How Germany has fallen since the days of The German Ideology and the subsequent development of ideologiekritik. Now, one is ‘ideological’ only if one comes from the (former) East Germany. That means that you got on with your life and didn’t ‘dissent’, that you were in some way employed in the public service of that evil state, that you cooperated with the government, or – God forbid – that you were an enthusiastic supporter of the DDR. All of which means that you were and thereby still are tainted by communism, which is pretty much the same thing as working for the Stasi. But there’s nothing ideological in asserting that the DDR did nothing, lacked anything productive or industrious, produced no new thought, or that the whole population desperately wanted to flee, that the sky was always grey and the buildings brown, that the sun never shone, that towns in the east are still dead as a result and that no-one wants to live there. In short, from the end of the Second World War until 1989 it was a stagnant, grim backwater, until history returned in 1989. Nothing ideological at all.
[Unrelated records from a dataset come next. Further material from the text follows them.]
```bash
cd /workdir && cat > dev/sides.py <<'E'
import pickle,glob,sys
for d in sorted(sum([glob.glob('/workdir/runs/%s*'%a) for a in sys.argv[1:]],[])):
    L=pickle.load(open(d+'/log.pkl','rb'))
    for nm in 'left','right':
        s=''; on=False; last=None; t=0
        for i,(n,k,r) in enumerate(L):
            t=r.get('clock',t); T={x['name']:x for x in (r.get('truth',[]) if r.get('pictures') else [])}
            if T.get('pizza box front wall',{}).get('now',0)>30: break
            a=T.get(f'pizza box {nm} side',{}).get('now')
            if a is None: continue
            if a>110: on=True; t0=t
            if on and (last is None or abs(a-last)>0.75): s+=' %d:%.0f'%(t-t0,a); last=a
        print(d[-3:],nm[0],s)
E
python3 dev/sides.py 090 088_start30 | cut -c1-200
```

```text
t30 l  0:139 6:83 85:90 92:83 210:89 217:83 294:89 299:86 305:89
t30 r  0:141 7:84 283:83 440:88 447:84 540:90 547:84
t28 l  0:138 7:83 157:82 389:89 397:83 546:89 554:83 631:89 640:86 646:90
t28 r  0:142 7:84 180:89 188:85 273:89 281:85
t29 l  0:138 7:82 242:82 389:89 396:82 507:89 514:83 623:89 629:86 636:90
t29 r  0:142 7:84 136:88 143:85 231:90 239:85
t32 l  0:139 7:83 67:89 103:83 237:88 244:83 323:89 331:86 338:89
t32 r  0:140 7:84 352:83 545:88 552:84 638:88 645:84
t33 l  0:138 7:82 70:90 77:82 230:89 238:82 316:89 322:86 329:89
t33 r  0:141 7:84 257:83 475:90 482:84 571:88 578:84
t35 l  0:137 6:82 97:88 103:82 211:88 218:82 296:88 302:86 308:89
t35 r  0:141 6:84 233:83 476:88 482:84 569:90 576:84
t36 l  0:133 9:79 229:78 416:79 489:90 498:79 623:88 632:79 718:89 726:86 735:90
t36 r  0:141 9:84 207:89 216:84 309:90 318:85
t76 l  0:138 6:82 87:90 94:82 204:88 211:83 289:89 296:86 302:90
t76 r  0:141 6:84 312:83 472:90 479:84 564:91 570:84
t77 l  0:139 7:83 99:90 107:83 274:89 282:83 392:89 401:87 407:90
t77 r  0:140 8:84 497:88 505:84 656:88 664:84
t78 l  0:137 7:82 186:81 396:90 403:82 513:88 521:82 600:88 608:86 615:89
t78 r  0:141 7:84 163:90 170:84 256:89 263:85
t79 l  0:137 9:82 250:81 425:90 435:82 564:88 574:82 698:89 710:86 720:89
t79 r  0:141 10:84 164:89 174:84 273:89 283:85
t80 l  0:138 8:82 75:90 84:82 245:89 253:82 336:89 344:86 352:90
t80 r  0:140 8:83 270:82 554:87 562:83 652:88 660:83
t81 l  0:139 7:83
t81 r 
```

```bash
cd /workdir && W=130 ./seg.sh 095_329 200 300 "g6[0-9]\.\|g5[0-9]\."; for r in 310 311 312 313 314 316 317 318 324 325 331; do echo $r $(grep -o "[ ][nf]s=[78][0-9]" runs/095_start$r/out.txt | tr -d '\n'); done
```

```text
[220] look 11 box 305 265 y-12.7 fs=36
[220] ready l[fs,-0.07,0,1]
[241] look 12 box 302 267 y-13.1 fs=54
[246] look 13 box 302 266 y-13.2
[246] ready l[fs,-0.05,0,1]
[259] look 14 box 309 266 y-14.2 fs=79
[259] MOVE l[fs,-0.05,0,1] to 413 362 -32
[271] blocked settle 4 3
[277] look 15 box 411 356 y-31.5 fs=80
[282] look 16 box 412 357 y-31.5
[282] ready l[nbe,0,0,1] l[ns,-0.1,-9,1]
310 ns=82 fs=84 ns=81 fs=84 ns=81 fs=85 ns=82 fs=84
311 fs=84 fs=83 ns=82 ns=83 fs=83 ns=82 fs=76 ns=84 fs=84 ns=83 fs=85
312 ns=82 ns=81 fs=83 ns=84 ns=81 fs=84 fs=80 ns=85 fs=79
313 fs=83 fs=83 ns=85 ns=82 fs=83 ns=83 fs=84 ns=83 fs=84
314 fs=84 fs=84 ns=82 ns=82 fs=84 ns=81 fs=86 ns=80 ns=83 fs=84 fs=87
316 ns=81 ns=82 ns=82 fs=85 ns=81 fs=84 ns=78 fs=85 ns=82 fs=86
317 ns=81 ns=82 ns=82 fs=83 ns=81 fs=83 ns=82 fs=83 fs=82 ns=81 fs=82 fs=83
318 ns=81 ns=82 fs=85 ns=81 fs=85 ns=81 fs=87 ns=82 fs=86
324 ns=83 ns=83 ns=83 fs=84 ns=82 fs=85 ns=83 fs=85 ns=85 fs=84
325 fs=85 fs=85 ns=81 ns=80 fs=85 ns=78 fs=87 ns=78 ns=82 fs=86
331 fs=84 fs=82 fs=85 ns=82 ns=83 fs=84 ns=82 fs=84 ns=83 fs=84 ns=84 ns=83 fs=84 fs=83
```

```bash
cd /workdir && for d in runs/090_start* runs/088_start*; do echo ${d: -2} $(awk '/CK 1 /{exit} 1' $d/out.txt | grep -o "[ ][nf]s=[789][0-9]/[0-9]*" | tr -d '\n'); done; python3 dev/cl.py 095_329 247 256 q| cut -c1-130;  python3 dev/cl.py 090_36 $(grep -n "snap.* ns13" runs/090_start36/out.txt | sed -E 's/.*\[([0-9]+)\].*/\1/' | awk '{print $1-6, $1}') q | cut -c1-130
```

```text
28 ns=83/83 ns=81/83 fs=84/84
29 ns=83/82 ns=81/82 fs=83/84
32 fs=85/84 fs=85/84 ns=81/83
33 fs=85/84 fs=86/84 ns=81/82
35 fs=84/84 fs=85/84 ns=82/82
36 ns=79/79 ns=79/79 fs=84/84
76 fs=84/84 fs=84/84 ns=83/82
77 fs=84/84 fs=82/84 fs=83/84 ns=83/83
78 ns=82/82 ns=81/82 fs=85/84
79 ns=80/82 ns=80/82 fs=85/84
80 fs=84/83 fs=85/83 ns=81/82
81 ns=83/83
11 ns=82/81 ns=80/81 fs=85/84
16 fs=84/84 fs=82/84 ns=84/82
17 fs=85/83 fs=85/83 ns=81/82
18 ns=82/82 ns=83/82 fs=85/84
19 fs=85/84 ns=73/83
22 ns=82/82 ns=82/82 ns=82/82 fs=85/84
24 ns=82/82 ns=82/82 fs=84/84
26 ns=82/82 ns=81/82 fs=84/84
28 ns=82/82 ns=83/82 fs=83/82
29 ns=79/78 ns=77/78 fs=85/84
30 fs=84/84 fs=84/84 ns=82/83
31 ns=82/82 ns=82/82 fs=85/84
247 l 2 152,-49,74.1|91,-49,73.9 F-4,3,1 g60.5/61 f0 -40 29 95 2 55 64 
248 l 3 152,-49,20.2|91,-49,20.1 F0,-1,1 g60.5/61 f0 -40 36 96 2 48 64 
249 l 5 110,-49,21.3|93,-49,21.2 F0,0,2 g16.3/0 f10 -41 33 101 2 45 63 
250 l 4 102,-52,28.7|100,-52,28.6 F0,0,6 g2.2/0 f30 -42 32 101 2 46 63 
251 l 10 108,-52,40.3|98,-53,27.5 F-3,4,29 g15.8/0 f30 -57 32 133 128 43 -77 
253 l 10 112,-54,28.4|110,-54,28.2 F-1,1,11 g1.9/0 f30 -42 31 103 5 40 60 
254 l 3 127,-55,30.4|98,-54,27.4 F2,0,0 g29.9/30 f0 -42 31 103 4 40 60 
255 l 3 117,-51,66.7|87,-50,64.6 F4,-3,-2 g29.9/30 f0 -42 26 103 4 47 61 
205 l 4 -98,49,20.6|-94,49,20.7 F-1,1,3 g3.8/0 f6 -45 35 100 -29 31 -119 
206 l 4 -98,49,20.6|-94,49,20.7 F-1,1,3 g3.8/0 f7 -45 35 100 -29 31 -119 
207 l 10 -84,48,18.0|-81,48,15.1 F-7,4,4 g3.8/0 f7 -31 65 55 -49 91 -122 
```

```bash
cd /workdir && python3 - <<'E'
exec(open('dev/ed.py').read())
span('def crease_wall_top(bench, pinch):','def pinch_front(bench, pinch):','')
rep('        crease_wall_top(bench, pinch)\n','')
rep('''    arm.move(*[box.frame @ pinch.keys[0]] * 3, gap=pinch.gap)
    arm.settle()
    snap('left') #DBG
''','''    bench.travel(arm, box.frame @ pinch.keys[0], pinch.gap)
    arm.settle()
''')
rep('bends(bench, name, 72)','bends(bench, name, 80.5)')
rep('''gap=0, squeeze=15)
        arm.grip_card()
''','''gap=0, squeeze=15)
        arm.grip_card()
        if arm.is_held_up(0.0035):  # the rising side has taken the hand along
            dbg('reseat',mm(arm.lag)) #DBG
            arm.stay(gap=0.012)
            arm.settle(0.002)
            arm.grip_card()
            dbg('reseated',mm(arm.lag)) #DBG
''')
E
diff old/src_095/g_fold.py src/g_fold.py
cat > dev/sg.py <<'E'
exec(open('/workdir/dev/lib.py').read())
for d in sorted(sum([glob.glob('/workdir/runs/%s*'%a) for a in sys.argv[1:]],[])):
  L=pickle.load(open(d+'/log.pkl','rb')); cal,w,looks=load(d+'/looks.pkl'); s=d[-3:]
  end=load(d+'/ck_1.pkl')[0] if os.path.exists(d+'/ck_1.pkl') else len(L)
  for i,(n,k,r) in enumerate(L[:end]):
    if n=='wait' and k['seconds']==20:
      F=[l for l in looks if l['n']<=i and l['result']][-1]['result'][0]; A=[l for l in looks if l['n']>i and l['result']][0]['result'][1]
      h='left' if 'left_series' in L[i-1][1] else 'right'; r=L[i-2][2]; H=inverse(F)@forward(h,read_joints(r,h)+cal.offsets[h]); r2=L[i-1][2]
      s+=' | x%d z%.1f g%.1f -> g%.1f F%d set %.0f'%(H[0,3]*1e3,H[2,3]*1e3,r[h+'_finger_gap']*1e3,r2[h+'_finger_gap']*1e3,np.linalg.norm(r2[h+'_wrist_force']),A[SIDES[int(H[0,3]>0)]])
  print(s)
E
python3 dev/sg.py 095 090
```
How and why were the two Germanies divided after the Second World War? Was it because of Stalin’s aggressive policy to put under the Soviet yoke as much of Europe as possible? Was it a defensive act on the part of the occupying powers in western Germany against communist world domination, all of which was embodied in the ‘Berlin blockade’ of 1948-49?

Not quite. Let us go back to the Potsdam and Yalta conferences, where Stalin, Churchill and Roosevelt had agreed to three key items:

1. The four Ds: disarmament, demilitarisation, denazification and democratisation of Germany.

2. Reparations, vital for USSR’s recovery.

3. German unity.

And Stalin had even agreed to three occupation zones, with each symbolically represented in Berlin, despite it being deep in the Soviet zone. (How the French ever managed to get a shoe in was beyond many, since they had embraced the Nazis a little too enthusiastically.) This was despite the fact that the USSR had exerted by far the major effort and lost the most in winning the war.

How did these three items fare after the end of the war?

1. The four Ds. Only in the eastern, Soviet sector was there any significant progress on these items. The occupying forces in the western areas were too keen to rearm Germany, which already began by the early 1950s. They found ‘ex-’ Nazis willing participants in the anti-communist struggle, and they fostered pliant governments.

Of course, Stalin too favoured a government sympathetic to the USSR’s concerns, but he believed this would happen through popular groundswell.

2. Reparations. Soon enough, the occupying forces in the western zones reneged on the earlier agreements. The last thing the Anglo-Americans wanted was for significant resources, technology and money going to the USSR, so they stalled and blocked reparations from the west of Germany.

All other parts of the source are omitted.